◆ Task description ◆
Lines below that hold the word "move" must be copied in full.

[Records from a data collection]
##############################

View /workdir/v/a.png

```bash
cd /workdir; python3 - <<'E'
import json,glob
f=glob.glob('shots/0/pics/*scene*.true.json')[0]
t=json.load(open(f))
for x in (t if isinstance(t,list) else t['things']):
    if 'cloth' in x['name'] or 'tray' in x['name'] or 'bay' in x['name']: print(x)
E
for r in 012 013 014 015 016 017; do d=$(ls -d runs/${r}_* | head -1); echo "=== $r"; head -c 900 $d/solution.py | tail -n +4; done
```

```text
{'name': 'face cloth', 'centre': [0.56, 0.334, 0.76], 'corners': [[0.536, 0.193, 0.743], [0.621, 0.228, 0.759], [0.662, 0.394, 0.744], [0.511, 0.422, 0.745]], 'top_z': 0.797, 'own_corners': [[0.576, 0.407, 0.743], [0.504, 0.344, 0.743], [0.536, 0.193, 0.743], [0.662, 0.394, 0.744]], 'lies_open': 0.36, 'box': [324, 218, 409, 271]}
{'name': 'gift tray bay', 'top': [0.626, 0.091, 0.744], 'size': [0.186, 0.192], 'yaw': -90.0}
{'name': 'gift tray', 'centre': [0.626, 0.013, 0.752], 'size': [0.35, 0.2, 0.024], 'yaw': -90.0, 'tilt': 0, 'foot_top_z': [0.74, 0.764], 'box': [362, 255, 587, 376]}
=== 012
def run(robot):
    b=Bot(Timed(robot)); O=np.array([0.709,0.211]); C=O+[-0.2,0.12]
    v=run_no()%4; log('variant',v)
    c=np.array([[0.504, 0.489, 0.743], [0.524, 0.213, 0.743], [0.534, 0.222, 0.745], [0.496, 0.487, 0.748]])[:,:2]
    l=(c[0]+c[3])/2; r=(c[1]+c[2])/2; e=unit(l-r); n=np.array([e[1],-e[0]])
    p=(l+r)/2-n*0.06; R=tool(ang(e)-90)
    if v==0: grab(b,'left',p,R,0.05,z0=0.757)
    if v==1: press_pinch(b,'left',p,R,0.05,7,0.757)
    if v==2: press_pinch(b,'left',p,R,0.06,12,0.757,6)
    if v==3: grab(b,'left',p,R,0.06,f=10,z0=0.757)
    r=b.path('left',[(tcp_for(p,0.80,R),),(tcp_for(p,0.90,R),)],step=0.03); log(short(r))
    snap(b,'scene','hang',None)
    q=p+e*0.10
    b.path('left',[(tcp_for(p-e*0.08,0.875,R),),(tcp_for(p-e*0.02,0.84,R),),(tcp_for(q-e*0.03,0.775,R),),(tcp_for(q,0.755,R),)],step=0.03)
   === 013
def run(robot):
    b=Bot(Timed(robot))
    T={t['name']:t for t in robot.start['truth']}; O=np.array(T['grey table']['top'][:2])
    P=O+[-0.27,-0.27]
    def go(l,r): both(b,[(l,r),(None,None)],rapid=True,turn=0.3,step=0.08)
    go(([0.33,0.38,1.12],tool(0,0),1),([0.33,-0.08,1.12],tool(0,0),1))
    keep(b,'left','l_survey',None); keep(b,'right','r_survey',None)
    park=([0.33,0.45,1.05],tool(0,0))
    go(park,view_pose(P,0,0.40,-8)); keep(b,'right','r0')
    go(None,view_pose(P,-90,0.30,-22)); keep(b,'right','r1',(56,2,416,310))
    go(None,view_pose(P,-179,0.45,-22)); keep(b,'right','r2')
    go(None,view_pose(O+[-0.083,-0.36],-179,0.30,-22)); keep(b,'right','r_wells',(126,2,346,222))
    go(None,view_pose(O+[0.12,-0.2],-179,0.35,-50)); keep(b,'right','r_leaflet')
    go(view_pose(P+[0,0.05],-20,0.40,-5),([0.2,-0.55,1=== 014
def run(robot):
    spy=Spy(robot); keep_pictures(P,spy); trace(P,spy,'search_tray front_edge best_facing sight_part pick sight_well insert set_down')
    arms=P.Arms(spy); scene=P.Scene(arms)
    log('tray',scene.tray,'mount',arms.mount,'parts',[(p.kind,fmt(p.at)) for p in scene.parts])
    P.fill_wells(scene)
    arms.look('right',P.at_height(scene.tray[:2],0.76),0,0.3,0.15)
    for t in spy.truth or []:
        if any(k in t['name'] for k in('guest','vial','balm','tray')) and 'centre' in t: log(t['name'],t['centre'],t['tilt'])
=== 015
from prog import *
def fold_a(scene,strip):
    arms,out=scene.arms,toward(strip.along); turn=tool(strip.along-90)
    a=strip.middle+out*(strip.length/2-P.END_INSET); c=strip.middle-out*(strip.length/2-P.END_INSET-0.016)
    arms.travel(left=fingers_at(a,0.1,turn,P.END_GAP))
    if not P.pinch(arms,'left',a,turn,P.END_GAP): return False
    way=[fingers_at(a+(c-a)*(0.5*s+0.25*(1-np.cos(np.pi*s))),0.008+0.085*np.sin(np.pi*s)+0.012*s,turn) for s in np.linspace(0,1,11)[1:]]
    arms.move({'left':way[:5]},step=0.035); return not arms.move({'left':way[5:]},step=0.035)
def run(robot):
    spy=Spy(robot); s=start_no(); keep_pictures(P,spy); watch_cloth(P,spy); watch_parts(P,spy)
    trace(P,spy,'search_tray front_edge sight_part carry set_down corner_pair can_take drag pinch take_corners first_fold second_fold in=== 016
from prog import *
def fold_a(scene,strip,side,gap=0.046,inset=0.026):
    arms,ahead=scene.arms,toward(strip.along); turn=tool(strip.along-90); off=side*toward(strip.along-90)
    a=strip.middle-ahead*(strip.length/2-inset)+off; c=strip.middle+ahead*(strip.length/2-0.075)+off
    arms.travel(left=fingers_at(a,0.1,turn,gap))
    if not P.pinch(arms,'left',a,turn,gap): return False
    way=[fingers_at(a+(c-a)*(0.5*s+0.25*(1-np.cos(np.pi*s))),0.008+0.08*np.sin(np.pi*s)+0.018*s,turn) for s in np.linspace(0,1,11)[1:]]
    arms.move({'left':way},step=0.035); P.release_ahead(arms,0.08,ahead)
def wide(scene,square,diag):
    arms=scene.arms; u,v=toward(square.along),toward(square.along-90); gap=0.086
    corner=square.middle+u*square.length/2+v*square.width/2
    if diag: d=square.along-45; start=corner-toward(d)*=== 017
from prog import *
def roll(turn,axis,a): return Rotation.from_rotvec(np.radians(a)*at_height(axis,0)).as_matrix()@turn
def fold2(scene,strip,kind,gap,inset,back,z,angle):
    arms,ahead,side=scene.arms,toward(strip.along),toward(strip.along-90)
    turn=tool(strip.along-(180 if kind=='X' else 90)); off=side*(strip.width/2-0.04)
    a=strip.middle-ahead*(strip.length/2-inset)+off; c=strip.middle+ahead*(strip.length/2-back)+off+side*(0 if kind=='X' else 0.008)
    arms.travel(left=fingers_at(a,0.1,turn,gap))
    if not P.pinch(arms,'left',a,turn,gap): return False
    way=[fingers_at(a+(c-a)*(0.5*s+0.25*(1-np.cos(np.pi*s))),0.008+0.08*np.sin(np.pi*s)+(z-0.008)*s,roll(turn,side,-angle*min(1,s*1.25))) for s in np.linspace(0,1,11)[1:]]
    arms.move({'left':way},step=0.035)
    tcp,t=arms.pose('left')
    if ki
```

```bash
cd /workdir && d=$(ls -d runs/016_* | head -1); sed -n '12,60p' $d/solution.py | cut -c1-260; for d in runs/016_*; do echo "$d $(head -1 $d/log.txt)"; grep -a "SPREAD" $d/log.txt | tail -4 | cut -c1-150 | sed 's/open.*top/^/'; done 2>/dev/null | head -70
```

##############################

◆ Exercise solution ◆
    arms.move({'left':way[:5]},step=0.035); return not arms.move({'left':way[5:]},step=0.035)
    arms.move({'left':way},step=0.035); P.release_ahead(arms,0.08,ahead)
    arms.move({'left':way},step=0.035)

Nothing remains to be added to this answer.